The Jetty threading model never ends up with no threads available to perform critical operations such as unblocking a write or similar.
It will not work. |
I opened a bug for Tomcat on this: https://bz.apache.org/bugzilla/show_bug.cgi?id=66531 |
I've been thinking more about this. Whats the semantics on holding onMessage until all tasks are completed? Why should we let the client sit around while we're fanning out 10000 responses. Why do they care if we wrote bytes into 10000 sockets and a few of them failed? Tomcat is a servlet container and we should release tomcat threads as soon as possible. Is anything bad going to happen if we remove .get() call from onMessage()? |
The server must apply backpressure to the client because otherwise the client can easily flood the server with messages and the server will not be able to process them. The fundamental problem is that of ordering: releasing backpressure too early will cause message processing on the server to be completely out of order, and that is really bad. Other schemes that maintain order but not backpressure are subject to queueing, and it would be easy for any client to cause an enormous accumulation of messages that will blow up the server. |
This makes sense. Having message processing on the server out of order might be not good. Did CometD 3 have this issue and did it get fixed in CometD 4? My team recently upgraded from v3 to v5 and we discovered this issue. Convincing the entire company to move from Tomcat to Jetty is off the table for now. We have 2 options:
How hard would it be to go back to V3 behavior? Does removing promis.get() achieve this? BTW, we reproduced the issue using Spring app. Its available here if you're interested in the repro: https://github.com/maykov/spring-cometd-websocket-test |
Possibly yes. CometD 3's API were synchronous (e.g. In CometD 4, the CometD APIs were made asynchronous, so now the processing order became an issue, so we took the chance to fix both processing order and infinite queueing.
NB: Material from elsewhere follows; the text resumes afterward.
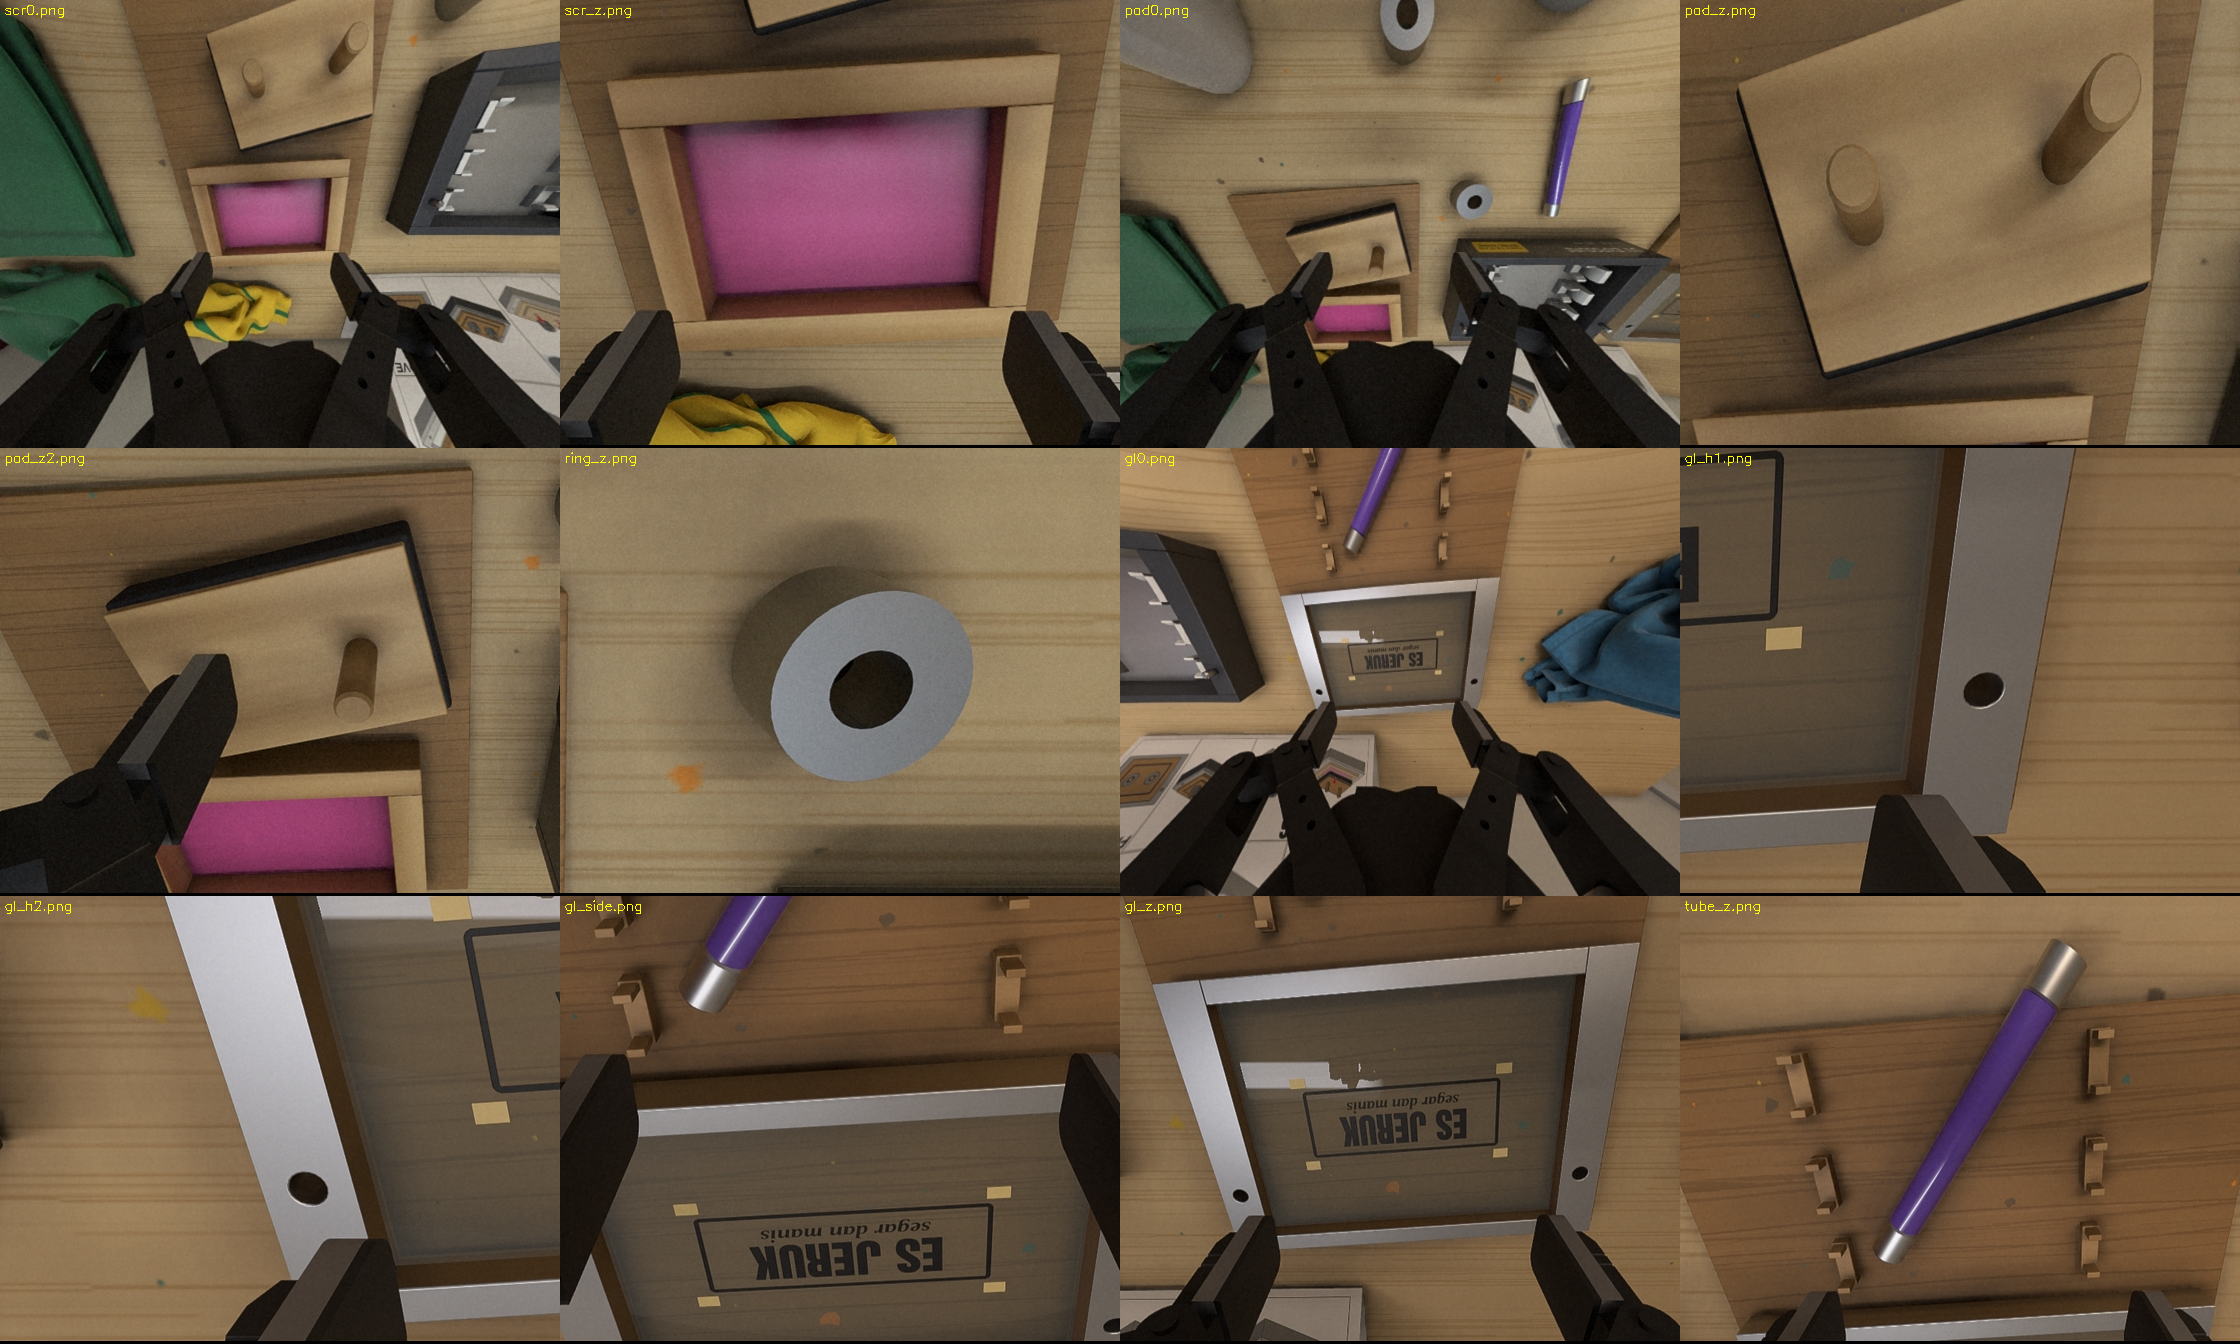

Other CometD users are using Tomcat in general, but using Jetty for CometD, so a mixed setup would not be strange. Another option would be to guarantee to never consume all threads in the thread pool. |
@maykov - does this Tomcat issue seem similar to your problem? I've had that issue for a very, very long time with Tomcat + CometD. However, with the last couple of Tomcat versions (9.0.70+ let's say) it seems to have disappeared. Which Tomcat version are you using? P.S. I opened a CometD issue before opening one for Tomcat. |
@boris-petrov yes, this looks very similar. My issue is connected to Tomcat running out of threads. If I was able to increase the number of threads to some large number (1000), this would not be a problem. In your case, whats the number of tomcat threads? Are you able to increase it? |
I haven't changed the default. When I saw the issue, I just downgraded CometD to version 3 and used that for a while. Now, with the problem seemingly gone, I'm using CometD v6. With the latest version of Tomcat 9.0.74 there is a new issue though - hopefully resolved - I'm waiting on 9.0.75 to come out to try it. |
CometD version(s)
5.0.14
Java version & vendor
(use: java -version)
openjdk version "11.0.15" 2022-04-19
OpenJDK Runtime Environment Homebrew (build 11.0.15+0)
OpenJDK 64-Bit Server VM Homebrew (build 11.0.15+0, mixed mode)
Question
Hello!
When I run the same number of webscocket connections as I have a number of tomcat threads, all threads get stuck in WebSocketEndPoint::onMessage in completable.get90. Any ideas on what I can be doing wrong? When I run less simultaneous connections, threads are not getting stuck.